War restraint is no longer a fringe protest, but Congress still turned near-majorities into permission by arithmetic.
AOL, UPI and CNBC frame the votes as failed war-powers process around Hegseth's Article II theory.
X reads the 49-50 and 212-212 failures as Congress normalizing an unauthorized war by missing by inches.
The Senate missed by one. The House tied.
That is now the congressional record on the Iran war. The paper's Thursday account of Lisa Murkowski pressing Pete Hegseth established the executive theory: Article II twice, no authorization request, no Senate vehicle. Its companion brief on Hegseth declining both an AUMF and a supplemental put the fiscal refusal beside the constitutional one. Friday supplies the vote record around the theory.
The House failed to pass an Iran war-powers measure on a 212-212 vote, according to AOL's account. [1] The Senate had failed 49-50 a day earlier, UPI reported, with Murkowski joining Susan Collins and Rand Paul against the war and John Fetterman crossing the other way. [2] CNBC's earlier Hegseth account gave the administration's answer to the whole exercise: the president already has the authority he needs. [3]

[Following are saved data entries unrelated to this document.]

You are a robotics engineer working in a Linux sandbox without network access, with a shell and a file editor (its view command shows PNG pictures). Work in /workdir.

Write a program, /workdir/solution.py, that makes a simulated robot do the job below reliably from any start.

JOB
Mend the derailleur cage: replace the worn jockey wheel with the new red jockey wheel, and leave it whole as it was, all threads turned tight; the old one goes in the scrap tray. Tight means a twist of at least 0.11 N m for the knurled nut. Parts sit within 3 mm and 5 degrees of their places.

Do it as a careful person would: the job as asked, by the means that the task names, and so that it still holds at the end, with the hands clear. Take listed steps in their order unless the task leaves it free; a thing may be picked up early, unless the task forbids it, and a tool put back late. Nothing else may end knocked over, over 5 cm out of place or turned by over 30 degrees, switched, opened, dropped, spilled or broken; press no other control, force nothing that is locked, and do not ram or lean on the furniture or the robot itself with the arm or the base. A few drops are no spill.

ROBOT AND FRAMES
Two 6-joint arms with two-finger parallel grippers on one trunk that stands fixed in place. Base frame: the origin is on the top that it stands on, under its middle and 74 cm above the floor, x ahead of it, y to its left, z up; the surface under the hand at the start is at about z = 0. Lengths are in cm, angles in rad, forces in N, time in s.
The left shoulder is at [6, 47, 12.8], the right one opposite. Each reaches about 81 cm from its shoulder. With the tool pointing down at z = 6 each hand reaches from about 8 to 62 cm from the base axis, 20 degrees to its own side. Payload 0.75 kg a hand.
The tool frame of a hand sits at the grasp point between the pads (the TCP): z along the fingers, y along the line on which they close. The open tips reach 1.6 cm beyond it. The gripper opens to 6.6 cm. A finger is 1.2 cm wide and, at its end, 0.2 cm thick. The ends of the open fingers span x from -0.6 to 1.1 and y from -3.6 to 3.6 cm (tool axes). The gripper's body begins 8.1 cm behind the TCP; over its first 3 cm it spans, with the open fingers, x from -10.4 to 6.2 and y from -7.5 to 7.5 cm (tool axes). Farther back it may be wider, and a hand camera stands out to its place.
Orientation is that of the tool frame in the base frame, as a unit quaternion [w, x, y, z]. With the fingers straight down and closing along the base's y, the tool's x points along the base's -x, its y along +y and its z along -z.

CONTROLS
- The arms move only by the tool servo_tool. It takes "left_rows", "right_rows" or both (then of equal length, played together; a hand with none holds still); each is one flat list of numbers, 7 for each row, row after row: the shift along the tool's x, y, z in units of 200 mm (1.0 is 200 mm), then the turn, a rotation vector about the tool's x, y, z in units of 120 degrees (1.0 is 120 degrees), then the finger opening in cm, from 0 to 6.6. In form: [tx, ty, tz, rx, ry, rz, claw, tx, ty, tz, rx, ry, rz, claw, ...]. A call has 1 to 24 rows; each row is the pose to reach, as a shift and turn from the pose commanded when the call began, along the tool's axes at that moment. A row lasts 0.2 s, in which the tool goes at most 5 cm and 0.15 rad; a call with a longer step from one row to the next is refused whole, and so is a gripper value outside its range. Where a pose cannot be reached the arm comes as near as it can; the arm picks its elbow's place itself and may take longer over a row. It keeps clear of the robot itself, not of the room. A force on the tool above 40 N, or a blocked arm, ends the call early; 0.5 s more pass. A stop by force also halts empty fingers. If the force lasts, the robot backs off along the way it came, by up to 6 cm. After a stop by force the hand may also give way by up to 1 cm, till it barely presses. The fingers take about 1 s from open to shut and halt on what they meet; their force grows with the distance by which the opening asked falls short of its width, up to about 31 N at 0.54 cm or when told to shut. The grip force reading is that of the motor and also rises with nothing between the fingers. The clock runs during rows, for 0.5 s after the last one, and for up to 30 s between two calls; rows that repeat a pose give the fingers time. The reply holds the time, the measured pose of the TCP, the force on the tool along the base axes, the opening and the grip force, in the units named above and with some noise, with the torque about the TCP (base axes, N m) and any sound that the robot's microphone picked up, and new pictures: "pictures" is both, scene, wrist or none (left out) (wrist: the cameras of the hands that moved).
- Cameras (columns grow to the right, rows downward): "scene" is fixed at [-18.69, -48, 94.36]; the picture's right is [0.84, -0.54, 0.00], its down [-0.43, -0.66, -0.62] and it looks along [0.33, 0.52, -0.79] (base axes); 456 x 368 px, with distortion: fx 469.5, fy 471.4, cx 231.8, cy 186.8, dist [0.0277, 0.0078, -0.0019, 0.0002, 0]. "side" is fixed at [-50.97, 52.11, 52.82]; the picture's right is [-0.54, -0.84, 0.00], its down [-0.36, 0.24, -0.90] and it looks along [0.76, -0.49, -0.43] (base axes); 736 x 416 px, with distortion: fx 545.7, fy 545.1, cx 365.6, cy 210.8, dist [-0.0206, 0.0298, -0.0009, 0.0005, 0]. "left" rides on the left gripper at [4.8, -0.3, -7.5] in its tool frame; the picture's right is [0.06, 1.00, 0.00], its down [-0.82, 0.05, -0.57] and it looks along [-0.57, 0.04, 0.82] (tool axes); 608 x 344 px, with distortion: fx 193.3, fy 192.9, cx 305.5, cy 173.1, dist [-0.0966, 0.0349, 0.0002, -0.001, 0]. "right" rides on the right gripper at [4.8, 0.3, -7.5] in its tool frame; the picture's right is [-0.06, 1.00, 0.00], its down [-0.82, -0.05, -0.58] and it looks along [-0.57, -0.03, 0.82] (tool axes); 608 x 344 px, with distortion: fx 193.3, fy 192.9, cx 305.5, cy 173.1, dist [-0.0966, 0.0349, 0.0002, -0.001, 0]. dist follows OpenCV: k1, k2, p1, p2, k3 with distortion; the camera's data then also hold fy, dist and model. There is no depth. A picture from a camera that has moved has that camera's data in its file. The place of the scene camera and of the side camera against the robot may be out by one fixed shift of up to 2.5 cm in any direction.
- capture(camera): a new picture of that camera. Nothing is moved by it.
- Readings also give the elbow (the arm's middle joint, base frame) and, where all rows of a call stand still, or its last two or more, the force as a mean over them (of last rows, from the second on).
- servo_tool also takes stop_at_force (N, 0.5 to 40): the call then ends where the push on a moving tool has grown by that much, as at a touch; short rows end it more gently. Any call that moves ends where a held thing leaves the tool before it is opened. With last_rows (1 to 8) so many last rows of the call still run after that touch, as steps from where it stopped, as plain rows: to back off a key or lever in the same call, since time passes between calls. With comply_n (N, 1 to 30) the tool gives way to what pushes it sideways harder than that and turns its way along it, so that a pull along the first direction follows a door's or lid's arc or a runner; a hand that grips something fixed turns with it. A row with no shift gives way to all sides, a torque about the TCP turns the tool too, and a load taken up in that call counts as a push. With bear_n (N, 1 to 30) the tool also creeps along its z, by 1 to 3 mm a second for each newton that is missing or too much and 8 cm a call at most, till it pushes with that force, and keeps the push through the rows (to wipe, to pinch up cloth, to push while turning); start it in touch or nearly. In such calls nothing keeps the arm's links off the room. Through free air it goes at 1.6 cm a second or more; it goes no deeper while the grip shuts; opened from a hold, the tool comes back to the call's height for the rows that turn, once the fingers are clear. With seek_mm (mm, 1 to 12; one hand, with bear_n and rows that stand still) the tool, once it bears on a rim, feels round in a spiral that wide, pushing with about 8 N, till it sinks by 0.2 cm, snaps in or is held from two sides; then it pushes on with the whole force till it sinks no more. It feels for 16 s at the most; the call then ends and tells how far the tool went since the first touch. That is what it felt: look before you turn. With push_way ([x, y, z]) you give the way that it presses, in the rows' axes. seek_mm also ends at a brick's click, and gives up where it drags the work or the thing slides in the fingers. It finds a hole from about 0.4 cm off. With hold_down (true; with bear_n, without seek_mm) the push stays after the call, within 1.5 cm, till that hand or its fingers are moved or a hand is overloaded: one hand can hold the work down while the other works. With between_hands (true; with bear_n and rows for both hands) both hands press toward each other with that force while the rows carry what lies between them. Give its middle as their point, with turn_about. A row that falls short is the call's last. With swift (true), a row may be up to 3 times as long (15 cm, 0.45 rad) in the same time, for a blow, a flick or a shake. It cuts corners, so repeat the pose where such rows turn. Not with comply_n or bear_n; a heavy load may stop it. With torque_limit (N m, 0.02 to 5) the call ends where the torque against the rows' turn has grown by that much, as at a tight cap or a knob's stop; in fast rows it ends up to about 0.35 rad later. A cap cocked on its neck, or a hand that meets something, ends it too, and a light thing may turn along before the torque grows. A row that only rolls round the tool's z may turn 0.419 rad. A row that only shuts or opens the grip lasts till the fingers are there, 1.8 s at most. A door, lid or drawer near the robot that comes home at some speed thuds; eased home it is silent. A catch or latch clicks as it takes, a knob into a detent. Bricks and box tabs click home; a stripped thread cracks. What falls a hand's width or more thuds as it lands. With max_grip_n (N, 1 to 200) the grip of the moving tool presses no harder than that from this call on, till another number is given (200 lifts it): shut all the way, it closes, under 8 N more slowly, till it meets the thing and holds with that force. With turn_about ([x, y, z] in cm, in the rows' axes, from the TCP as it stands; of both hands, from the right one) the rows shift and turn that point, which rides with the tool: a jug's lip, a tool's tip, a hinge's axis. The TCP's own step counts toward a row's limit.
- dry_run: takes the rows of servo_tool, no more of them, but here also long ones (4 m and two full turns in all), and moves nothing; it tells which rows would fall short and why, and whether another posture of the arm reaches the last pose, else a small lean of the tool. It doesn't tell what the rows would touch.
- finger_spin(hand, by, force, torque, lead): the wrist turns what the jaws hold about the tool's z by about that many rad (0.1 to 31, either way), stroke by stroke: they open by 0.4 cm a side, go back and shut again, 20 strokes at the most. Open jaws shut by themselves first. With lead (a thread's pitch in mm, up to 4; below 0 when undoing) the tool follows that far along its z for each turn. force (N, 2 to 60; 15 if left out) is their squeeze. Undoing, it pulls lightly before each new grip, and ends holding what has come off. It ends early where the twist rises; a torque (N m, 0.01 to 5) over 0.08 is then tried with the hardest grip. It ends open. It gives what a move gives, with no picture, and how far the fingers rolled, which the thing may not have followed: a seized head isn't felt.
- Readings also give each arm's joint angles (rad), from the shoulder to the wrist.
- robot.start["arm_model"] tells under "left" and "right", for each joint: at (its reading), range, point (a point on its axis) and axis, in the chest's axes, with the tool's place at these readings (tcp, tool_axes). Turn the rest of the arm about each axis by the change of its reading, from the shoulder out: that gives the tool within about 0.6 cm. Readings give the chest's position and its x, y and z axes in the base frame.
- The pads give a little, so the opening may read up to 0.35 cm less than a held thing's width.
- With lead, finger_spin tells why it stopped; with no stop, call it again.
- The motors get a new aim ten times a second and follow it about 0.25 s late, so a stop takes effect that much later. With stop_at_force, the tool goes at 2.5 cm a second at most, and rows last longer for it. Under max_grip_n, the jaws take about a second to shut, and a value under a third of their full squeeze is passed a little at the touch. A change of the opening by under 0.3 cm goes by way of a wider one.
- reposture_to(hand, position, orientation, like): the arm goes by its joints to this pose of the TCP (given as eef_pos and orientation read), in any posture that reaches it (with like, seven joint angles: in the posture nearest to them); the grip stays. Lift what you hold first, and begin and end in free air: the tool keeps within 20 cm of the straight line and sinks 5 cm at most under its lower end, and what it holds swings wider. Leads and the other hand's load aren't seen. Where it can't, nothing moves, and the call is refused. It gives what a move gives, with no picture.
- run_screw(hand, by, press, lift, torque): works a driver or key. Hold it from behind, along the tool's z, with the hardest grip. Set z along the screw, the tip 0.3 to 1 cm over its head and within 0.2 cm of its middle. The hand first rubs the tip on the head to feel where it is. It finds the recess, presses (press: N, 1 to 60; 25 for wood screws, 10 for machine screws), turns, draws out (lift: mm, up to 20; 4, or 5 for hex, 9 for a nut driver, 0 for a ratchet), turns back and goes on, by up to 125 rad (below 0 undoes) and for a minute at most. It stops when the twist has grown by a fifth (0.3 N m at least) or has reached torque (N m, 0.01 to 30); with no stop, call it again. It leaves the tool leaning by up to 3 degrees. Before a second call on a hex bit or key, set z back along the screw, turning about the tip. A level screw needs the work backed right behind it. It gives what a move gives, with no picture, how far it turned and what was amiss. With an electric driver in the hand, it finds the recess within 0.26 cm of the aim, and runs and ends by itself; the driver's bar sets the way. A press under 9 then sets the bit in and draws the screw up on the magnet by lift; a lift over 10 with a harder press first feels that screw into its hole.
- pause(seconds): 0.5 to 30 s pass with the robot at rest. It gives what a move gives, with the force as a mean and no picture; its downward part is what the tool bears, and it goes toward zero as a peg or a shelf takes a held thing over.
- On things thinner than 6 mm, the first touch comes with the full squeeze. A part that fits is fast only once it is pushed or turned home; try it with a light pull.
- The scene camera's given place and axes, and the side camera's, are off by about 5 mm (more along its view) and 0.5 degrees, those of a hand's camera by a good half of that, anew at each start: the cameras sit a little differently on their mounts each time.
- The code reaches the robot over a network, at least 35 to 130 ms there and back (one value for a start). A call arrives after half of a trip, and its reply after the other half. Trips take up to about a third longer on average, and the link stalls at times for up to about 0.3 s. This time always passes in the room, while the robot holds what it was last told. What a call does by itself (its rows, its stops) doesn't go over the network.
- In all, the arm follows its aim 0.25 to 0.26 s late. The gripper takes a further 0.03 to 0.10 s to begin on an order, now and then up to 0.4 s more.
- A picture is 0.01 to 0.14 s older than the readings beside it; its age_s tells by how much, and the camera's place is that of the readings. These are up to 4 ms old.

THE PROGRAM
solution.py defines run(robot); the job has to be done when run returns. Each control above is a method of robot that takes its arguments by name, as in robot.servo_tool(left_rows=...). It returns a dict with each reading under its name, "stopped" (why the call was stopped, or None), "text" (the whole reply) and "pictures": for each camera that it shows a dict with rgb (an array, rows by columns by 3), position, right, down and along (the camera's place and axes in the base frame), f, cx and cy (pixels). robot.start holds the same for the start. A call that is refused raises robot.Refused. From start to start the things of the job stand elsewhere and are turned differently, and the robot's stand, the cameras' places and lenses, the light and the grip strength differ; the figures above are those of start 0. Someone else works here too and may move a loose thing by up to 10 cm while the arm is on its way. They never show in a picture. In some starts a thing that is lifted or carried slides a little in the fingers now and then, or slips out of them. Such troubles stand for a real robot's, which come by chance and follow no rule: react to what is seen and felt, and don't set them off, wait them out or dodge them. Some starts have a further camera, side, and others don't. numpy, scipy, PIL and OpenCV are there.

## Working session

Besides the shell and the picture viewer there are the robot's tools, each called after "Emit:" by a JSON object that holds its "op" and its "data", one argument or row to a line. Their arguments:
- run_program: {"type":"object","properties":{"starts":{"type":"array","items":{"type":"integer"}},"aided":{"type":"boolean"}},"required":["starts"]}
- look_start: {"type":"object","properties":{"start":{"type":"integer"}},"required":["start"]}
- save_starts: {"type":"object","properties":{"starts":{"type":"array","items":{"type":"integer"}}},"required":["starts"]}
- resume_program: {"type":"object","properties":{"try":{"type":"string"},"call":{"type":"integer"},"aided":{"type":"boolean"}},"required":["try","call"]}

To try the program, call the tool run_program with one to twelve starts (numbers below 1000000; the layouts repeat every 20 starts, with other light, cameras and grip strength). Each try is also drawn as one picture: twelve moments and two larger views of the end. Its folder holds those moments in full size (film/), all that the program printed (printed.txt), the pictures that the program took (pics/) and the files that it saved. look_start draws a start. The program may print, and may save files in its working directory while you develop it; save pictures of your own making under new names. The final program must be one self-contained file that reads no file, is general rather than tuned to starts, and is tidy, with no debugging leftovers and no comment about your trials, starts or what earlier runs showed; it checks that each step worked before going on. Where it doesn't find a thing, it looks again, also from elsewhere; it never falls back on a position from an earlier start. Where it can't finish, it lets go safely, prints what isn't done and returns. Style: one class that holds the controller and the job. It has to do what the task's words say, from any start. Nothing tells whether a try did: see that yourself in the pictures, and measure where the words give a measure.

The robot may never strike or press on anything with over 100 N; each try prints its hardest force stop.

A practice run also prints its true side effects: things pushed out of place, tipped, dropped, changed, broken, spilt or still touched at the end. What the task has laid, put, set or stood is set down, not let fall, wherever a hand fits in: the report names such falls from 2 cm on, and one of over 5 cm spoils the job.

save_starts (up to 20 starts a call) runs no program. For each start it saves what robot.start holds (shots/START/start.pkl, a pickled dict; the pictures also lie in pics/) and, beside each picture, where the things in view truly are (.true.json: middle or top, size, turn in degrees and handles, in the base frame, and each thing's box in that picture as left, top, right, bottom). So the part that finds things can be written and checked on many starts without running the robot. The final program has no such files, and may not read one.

The institutional fact is not merely that both measures failed. War-powers resolutions fail often. The fact is that restraint came within the width of a missing vote in both chambers. That makes it a near-majority record, not a protest vote.
The War Powers Resolution was supposed to force a choice after sixty days. Instead it has produced a sequence of almost-choices. The executive declares hostilities terminated while maintaining the posture that strikes can recommence. The defense secretary says Article II is sufficient. Members of Congress force votes. The votes nearly pass. Then the failure becomes the permission.
That is the old Washington alchemy. A president does not always need Congress to endorse a war. He often needs Congress to fail to stop one. The difference is morally large and procedurally small. The casualty is accountability.
The Senate vote is the sharper warning for Republicans. Murkowski's flip matters because it came after Hegseth told her the administration could recommence attacks without seeking authorization. [2] Collins and Paul were already known restraints. Murkowski's vote says the Article II answer moved at least one senator from discomfort to opposition. Fetterman's no vote kept the measure from advancing. Absence and party discipline did the rest.
The House tie is the sharper warning for leadership. A tie does not pass, but it is not a mandate. It is a chamber unable to affirm the war and unable to stop it. That is the posture of a legislature that wants the constitutional power without the political signature.
The mainstream frame treats this as process: failed resolutions, roll calls, member positioning. X treats it as illegality with a spreadsheet attached. Both frames miss something if they stop there. The paper's frame is that the near-majorities are now governing facts. Hegseth's Article II theory has a vote record around it, and the record says almost half of Congress is no longer willing to let the theory pass silently.
Almost is not enough. Ships remain deployed. The blockade remains a fact. The Pentagon cost clock still runs. The authorization does not exist. The constitutional pressure has therefore shifted from whether Congress knows what is happening to whether Congress can convert knowledge into action.
The White House understands the arithmetic. Every failed vote strengthens the executive in practice while weakening its claim to consensus. That may be enough for war management. It is not enough for legitimacy. A war that survives by one-vote failures becomes a war carried by procedure, not persuasion.
There is a reason the administration prefers Article II. It is clean, unilateral and elastic. It does not require Congress to define an objective, name an enemy, set a sunset, limit geography, appropriate funds in a dedicated vehicle, or own the consequences. It lets the president recommence if he decides recommencement is necessary. It lets Congress complain afterward.
The Barrett AUMF will not solve that by being permissive. A broad authorization with a July sunset would give the war a statutory costume without necessarily checking its scope. The votes this week show a different demand: not simply for paperwork, but for a real decision on whether the war continues.
The next vehicle matters. Democrats can keep forcing weekly war-powers votes. Murkowski can file her Senate AUMF. Appropriators can use the June calendar to demand the supplemental Hegseth says is not yet required. Each path converts the near-majority into another test. None guarantees a check.
That is the grim conclusion. Congress came close enough to prove the war is politically fragile. It failed clearly enough to let the war continue. One vote in the Senate and a tie in the House are not abstractions. They are the distance between constitutional theory and operational permission.